23/02/2018

Bill Shorten Says There's A 'Role For Coal' And Adani Mine Just 'Another Project'

The Guardian

Labor leader’s comments come during visit to Queensland and follow CFMEU’s warning that ALP’s blocking of Carmichael mine would open divisive debate
Protesters gather in front of Parliament House on 5 February to campaign against the Adani coalmine. Labor has shown public signals it intends to toughen its position on the project. Photograph: Michael Masters/Getty Images 
Bill Shorten has declared there is a role for coal in Australia, and characterised the controversial Adani coalmine as just “another project” as he digs in for several days visiting marginal coastal electorates in Queensland, trumpeting local infrastructure commitments.
The positive public signal from the Labor leader on the future of coal followed a warning last week by the CFMEU’s national president, Tony Maher, that any move by Labor to block Adani’s controversial Carmichael coalmine would expose Labor politically in Queensland, and open a divisive debate within the ALP about the future of coalmines in Australia.
Maher told Guardian Australia last week that promising to block the Adani project would raise questions, like “what do you do with the next [coalmine], and the next one, and the one after that?”
Shorten has sent a number of clear public signals since the end of January that Labor intends to toughen its position on the Adani project, and policy work has been under way internally since before Christmas.
But despite all the signalling – which started just before the resignation of the Labor MP David Feeney, a development triggering a byelection in the inner-Melbourne electorate of Batman, where local anti-Adani sentiment is a significant issue – thus far the federal ALP has not revealed any detail about how it might move to stop the project.
In Townsville on Monday, Shorten told local reporters there was a role for mining in Australia, and “there is a role for coal in Australia” and he echoed Maher’s description of Adani as just “another project”.
Last week, Maher told Guardian Australia: “I see no reason for Labor to toughen its position.
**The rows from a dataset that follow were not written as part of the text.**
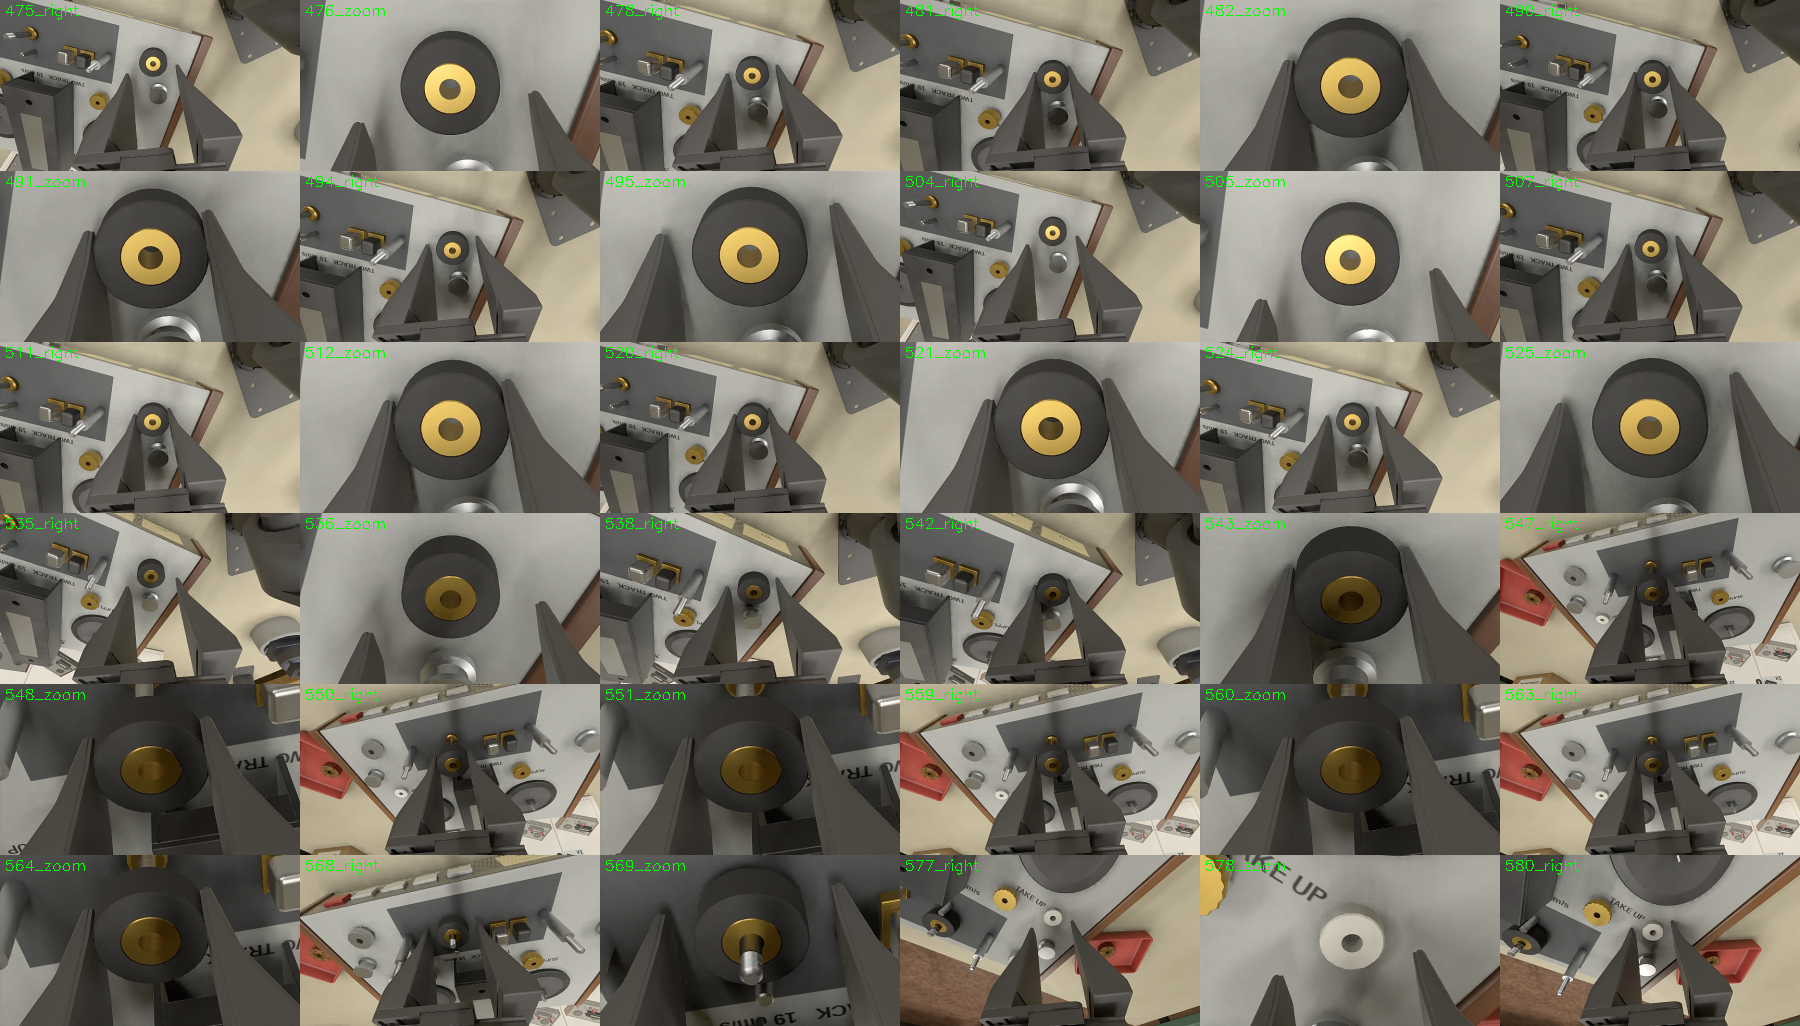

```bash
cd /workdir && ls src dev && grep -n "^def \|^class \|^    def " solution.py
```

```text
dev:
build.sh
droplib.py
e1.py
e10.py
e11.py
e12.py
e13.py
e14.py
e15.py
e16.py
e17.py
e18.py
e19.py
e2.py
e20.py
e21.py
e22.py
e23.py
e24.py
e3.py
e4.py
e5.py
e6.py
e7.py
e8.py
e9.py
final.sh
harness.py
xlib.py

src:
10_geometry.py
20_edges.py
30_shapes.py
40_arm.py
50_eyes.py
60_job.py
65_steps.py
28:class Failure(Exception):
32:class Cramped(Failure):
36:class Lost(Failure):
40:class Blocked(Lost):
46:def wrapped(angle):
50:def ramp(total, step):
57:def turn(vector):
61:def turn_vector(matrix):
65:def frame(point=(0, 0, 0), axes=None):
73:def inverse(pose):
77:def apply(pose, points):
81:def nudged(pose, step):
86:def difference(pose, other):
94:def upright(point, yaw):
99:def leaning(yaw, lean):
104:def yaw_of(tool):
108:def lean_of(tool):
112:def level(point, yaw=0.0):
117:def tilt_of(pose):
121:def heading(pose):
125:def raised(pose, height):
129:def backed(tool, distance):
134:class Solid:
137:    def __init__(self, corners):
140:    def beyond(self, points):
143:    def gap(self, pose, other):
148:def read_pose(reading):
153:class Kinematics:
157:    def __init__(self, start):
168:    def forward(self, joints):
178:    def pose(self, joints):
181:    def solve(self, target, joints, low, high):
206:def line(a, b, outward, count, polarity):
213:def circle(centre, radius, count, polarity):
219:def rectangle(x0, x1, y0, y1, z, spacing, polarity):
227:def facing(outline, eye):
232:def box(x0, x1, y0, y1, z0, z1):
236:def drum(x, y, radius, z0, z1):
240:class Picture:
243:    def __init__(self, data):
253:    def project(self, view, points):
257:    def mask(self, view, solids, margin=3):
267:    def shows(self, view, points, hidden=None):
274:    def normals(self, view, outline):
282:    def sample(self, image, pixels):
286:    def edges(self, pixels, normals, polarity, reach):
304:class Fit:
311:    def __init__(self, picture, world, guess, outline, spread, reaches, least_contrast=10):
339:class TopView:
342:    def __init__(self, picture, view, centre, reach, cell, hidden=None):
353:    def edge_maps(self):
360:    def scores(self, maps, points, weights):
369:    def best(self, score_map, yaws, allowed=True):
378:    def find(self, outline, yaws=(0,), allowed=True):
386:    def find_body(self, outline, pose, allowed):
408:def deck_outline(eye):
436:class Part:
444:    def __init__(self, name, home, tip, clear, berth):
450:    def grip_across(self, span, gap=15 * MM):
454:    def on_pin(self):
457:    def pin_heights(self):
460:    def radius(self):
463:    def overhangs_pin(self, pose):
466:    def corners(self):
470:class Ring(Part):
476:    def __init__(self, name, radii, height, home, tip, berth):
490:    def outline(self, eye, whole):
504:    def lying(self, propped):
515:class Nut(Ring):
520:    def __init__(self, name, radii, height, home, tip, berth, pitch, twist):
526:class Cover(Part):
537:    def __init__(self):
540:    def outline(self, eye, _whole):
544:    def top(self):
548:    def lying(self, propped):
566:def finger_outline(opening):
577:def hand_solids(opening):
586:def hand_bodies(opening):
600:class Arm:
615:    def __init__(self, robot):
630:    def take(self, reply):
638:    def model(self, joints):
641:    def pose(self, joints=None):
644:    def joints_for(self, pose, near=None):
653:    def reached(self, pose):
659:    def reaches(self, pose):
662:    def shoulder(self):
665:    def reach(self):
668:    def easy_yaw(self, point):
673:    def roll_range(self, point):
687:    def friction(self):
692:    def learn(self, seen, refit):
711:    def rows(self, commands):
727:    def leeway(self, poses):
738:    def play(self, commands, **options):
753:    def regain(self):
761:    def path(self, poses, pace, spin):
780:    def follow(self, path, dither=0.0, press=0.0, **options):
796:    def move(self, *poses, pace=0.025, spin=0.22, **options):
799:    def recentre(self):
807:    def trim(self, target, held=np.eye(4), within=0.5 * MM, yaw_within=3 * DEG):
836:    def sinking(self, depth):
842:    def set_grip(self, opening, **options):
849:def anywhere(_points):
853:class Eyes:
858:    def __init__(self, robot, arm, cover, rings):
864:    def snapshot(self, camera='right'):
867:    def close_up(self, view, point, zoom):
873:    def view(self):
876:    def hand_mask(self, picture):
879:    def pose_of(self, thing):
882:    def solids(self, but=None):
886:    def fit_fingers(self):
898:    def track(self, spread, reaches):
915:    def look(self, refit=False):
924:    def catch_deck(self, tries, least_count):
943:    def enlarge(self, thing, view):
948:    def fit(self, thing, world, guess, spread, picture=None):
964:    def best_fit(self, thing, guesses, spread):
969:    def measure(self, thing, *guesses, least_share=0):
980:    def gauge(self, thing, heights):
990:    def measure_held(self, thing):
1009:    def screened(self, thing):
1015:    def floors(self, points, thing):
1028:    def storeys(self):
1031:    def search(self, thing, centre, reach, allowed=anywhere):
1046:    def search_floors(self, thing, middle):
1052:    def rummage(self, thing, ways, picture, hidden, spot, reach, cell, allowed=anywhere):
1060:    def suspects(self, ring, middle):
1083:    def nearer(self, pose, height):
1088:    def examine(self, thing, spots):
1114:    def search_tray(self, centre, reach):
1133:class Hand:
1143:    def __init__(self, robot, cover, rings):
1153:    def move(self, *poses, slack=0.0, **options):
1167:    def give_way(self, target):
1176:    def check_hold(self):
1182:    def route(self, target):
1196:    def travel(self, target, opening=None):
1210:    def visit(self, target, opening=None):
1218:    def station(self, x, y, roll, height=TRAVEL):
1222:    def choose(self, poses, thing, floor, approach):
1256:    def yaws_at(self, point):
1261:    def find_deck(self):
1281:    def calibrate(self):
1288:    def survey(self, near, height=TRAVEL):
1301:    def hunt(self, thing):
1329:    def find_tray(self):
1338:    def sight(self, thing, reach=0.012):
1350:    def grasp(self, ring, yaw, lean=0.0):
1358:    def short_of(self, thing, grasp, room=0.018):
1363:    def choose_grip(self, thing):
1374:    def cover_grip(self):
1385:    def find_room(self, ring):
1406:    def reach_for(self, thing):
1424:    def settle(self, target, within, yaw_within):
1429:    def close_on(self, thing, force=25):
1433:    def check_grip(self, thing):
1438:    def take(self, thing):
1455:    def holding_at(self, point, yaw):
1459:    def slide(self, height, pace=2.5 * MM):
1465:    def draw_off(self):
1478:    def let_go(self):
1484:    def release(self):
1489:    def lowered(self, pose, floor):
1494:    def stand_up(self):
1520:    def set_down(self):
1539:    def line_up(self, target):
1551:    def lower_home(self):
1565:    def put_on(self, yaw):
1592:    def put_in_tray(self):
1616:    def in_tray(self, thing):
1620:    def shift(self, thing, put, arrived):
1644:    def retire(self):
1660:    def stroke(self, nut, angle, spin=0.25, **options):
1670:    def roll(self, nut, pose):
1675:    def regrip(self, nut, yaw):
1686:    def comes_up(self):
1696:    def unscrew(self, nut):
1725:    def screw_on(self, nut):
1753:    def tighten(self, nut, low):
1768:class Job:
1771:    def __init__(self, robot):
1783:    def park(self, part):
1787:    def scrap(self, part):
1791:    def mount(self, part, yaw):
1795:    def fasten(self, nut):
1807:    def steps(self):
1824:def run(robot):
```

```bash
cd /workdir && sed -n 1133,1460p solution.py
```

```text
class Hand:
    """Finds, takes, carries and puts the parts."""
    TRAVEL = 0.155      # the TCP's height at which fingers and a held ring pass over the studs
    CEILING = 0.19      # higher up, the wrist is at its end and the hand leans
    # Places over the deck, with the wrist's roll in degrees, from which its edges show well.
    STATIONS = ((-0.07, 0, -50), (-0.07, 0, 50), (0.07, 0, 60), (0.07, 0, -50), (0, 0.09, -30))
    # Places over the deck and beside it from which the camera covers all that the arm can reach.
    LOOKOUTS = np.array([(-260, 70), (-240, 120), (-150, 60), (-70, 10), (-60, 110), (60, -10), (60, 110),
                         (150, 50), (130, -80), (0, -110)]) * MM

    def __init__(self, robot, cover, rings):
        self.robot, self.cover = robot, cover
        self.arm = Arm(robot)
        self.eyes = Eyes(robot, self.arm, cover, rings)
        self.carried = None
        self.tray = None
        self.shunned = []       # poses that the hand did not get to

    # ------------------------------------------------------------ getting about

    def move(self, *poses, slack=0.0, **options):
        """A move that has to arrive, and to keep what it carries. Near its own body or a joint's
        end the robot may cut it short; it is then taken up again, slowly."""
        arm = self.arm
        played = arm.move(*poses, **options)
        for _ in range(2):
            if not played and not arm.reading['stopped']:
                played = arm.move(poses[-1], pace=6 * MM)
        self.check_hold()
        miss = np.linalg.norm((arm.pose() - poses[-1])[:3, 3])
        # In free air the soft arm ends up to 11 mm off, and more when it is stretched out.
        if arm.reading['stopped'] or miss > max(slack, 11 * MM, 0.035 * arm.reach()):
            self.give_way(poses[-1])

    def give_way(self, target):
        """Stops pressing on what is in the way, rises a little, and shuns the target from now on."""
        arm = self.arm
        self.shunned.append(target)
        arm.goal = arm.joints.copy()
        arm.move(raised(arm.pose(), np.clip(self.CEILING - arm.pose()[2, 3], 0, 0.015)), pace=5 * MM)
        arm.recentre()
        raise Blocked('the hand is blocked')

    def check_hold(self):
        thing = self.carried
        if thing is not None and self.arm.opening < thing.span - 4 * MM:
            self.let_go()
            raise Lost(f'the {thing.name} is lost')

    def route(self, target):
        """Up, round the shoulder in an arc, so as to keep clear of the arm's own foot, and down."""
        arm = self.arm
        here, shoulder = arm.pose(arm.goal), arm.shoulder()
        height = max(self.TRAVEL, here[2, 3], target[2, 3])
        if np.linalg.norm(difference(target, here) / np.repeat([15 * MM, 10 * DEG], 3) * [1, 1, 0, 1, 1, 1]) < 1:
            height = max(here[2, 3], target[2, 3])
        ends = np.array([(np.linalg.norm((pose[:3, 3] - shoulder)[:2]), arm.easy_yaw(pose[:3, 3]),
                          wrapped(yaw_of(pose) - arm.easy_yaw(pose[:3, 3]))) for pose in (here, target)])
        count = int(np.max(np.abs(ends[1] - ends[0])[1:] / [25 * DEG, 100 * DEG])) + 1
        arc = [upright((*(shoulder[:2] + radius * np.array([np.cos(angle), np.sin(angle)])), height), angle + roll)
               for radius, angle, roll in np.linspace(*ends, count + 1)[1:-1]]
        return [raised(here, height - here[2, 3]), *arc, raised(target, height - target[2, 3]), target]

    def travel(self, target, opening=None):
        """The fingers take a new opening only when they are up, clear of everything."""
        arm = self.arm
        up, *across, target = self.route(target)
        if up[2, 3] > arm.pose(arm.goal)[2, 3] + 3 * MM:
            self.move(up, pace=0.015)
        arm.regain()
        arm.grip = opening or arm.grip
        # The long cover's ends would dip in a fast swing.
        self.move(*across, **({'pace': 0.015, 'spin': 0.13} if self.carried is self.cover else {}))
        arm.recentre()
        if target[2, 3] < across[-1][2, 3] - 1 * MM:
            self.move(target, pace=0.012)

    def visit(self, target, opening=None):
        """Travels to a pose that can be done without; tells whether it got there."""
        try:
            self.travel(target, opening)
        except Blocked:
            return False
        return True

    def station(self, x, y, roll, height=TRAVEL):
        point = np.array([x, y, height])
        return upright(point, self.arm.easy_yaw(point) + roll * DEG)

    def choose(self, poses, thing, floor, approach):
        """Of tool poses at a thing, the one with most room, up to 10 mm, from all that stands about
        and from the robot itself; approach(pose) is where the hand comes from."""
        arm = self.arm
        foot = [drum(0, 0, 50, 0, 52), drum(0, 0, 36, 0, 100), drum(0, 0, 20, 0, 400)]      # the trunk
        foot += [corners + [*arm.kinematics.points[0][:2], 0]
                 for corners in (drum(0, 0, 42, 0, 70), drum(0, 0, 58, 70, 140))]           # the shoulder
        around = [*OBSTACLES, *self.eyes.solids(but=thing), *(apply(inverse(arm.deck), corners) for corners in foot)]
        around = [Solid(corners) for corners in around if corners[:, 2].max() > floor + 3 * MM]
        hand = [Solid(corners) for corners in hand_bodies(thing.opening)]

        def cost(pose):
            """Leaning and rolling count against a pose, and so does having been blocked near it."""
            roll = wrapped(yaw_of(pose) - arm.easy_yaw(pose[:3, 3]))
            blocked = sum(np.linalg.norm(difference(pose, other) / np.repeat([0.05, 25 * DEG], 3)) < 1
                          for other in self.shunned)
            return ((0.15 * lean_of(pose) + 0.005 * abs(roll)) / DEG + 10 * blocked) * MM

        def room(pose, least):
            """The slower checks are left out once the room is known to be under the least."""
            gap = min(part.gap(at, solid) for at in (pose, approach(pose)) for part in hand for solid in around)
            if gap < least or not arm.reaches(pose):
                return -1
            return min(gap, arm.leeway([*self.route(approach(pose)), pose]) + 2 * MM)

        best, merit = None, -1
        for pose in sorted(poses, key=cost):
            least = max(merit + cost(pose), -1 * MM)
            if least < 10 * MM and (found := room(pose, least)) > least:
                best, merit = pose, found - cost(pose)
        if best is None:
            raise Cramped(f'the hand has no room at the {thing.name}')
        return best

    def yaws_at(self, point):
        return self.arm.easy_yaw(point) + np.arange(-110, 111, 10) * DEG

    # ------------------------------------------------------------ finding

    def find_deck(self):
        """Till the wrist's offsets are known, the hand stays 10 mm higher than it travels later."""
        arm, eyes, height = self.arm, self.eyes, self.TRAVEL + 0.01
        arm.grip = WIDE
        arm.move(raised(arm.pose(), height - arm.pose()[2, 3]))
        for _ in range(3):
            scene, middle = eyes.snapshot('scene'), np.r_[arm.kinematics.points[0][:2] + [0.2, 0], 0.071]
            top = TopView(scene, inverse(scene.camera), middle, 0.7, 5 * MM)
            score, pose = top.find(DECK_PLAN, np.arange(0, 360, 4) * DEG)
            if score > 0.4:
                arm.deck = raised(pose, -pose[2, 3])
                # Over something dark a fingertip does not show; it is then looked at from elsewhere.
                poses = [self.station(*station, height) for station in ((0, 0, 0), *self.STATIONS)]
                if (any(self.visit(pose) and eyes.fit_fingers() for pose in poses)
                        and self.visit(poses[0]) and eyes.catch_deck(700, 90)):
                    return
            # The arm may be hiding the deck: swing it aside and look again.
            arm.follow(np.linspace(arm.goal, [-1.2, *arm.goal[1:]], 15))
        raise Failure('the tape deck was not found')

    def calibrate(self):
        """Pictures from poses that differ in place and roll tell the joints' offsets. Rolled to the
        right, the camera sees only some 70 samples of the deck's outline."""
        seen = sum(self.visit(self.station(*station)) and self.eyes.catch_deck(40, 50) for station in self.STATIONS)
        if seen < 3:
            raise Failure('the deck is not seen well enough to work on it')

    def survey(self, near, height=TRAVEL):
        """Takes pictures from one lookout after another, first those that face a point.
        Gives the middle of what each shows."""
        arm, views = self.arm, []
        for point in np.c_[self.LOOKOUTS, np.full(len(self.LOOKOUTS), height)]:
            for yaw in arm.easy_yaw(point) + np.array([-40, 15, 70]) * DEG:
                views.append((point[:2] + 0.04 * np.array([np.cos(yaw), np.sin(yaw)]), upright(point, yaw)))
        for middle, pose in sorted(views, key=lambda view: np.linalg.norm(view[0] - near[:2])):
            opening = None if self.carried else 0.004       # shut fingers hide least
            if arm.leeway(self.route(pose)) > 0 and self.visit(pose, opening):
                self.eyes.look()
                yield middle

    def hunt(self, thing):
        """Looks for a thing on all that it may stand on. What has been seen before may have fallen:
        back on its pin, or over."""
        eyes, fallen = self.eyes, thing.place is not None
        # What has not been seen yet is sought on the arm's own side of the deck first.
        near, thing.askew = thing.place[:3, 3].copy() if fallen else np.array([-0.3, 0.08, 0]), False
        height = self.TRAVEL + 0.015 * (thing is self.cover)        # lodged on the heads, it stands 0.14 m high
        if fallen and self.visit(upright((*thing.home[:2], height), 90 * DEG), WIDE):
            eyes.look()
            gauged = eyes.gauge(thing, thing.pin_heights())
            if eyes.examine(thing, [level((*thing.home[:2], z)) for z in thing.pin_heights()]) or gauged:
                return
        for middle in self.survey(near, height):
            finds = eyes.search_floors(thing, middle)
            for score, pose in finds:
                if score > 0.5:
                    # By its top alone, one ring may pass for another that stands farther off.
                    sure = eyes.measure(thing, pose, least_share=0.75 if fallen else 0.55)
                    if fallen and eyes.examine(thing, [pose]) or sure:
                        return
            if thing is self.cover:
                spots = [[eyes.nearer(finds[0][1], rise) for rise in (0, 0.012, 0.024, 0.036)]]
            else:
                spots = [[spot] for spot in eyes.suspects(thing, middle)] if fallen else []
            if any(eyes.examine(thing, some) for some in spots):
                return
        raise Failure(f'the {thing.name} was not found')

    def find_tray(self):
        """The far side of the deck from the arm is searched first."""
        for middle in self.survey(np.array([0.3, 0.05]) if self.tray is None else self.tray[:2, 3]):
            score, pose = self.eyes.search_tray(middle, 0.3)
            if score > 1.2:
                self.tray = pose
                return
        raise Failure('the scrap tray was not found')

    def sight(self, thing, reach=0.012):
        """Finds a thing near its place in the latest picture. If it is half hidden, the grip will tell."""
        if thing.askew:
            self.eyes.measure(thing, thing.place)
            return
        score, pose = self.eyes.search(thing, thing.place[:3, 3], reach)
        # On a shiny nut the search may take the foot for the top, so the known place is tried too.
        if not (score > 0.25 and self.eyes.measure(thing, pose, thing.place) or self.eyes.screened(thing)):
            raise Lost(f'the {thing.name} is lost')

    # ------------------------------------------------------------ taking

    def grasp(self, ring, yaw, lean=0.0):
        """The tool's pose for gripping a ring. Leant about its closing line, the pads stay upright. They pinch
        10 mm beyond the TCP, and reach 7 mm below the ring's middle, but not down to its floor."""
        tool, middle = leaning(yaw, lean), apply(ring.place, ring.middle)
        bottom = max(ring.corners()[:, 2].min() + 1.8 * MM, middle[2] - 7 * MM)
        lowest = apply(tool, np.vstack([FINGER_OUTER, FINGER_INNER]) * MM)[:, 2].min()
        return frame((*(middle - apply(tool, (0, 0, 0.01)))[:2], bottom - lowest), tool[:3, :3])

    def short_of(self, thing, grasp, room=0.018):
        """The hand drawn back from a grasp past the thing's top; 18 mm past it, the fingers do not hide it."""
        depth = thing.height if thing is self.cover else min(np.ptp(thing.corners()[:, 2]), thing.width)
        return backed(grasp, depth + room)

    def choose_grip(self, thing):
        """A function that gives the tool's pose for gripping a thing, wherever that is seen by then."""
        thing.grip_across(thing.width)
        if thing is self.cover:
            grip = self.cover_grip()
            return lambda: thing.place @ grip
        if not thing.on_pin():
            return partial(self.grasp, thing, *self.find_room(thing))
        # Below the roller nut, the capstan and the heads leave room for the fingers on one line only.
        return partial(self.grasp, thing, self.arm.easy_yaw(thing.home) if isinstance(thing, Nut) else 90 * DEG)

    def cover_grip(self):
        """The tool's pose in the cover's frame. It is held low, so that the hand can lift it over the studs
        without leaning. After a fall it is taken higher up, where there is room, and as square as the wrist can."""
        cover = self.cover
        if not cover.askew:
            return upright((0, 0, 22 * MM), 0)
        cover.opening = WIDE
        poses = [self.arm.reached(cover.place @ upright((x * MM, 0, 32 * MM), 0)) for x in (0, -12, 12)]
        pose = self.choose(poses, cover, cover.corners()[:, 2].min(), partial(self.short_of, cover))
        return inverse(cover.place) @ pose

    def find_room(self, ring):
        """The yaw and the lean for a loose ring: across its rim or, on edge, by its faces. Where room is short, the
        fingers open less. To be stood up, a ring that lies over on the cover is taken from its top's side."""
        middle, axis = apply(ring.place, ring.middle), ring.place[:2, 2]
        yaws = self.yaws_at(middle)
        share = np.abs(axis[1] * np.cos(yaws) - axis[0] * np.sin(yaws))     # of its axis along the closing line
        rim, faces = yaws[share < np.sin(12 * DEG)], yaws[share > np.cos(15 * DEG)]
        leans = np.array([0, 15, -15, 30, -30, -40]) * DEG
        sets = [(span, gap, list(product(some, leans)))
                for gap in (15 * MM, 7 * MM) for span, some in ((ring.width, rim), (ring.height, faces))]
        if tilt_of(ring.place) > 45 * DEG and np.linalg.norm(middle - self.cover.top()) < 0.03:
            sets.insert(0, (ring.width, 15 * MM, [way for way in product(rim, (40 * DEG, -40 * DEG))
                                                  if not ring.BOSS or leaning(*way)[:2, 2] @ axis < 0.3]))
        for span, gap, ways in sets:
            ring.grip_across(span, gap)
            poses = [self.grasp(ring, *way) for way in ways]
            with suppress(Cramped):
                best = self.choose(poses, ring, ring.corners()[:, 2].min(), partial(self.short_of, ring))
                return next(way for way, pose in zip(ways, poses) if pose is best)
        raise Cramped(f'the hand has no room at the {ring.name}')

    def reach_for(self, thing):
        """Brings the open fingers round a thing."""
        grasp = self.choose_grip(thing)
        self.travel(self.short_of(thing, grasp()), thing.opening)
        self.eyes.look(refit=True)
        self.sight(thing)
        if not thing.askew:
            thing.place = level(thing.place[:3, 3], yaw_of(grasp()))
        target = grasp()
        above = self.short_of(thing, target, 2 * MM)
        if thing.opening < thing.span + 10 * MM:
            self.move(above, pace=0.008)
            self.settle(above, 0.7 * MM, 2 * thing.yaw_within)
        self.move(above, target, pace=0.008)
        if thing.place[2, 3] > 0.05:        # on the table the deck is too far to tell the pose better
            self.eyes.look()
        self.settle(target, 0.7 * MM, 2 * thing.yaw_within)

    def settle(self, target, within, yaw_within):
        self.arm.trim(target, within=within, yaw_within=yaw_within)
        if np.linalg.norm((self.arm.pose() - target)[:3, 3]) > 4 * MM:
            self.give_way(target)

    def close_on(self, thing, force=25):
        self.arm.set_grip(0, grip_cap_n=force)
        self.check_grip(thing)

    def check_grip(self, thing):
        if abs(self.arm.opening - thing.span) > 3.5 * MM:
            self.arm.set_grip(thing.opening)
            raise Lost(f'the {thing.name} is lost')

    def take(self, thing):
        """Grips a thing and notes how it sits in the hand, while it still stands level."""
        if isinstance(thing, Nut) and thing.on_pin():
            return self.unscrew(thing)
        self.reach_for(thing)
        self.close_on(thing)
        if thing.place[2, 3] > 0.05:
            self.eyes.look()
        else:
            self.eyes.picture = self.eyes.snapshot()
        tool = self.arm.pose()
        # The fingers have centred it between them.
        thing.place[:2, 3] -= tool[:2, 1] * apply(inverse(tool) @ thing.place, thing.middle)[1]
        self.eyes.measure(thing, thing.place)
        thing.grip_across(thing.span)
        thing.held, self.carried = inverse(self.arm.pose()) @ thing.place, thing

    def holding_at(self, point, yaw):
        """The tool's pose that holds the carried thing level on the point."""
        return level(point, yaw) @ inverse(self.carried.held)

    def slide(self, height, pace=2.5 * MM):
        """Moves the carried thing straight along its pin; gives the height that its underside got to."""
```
Why win Batman and lose in central Queensland?”
“The environment groups have worked themselves up into a passion about [Adani]. I don’t know why. Adani is just another project and it should be judged on its merits.”
In Adelaide the shadow infrastructure minister, Anthony Albanese, told 5AA that Labor had not taken any decision to oppose the mine.
“That’s not the decision that we have made,” Albanese said. “We have certainly been very questioning about the project, about its financial viability, whether it will go ahead.
“We’ve been quite rightly questioning about the impact on water and some of the environmental consequences of the project,” he said.
“But Labor has to stand up for Labor values and one of the things about Labor values is about jobs and making sure the economy can function.”
Shorten said in Townsville, while unveiling an expansion of the local port, that Labor would stand up for “real blue-collar jobs” and the next “pipeline of work”.
He said of the Adani project that it was highly unlikely to get finance, and the promised jobs associated with the project had not materialised. The Labor leader said his party’s position on Adani was it “has to stack up commercially and environmentally”.
There are a range of views within federal Labor about what to do about Adani. Labor sources have told Guardian Australia that internal consideration on legal mechanisms to potentially stop Adani remains ongoing, but the party is also focused on sending a clear message to Queensland that Labor will produce a regional industry policy that blue-collar workers can believe in.
The ALP and the Greens will go head to head in Batman, and anti-Adani activist groups are already active in the contest. Melbourne voters go to the polls on 17 March.